Tomó aliento, y se obligó a hacer lo que tenía que hacer. Echar una larga mirada a su vida, examinar todas las amistades y relaciones que no se había permitido desarrollar.
La única razón por la que siempre había considerado casarse con Mark Whorton era porque había reconocido desde el principio que nunca estaría cerca, emocionalmente próxima, a él. Ella nunca habría llegado a ser lo que Heather, su esposa, era, una mujer dependiente y feliz por ello. Él había necesitado aquello, una esposa dependiente. Leonora nunca había sido una candidata para satisfacer aquella necesidad; simplemente no era capaz de eso.

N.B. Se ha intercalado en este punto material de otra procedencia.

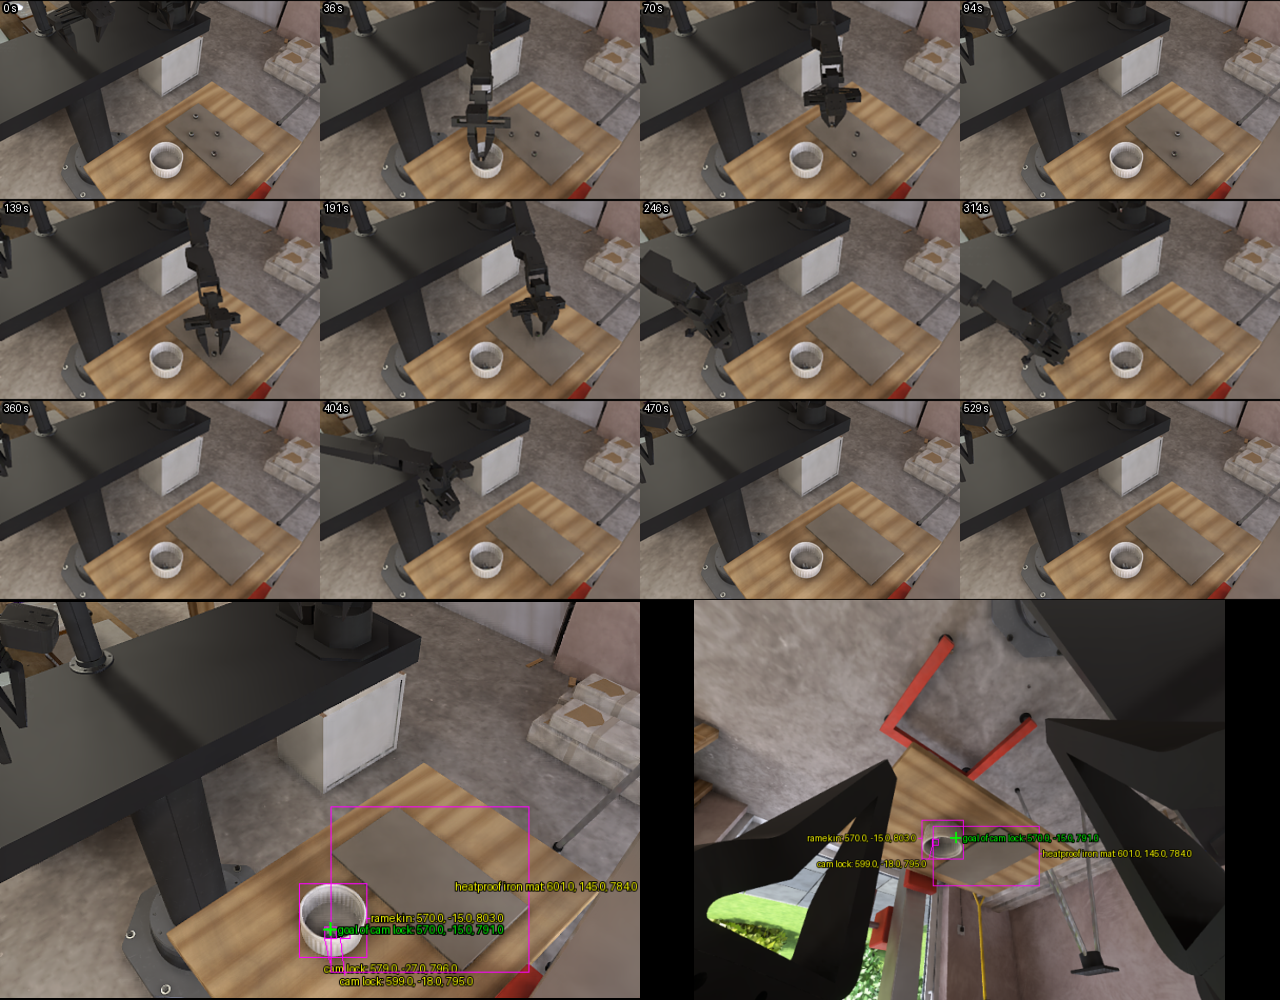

Gracias a los dioses él había tenido el sentido común, si no de ver la verdad, entonces al menos de haber percibido la disonancia entre ellos.
Aquella misma disonancia no existía entre ella y Tristan. Existía algo más. Posiblemente amor
Tenía que encararlo, afrontar que esta vez, con Tristan, cumplía los requisitos para ser su esposa. Precisamente, exactamente, en todos los sentidos. Él lo había reconocido instintivamente, era el tipo de hombre acostumbrado a actuar según sus instintos, y lo había reconocido.
No esperaría que ella fuera dependiente, que cambiara de alguna forma. La quería por lo que ella era, la mujer que era y podría ser -no para satisfacer un ideal, alguna visión equivocada, sino porque él sabía que ella era adecuada para él. Él no estaba en absoluto en peligro de ponerla en un pedestal; al revés, a través de todas sus interacciones, se había dado cuenta de que él no era sólo capaz sino que estaba dispuesto a adorarla completamente.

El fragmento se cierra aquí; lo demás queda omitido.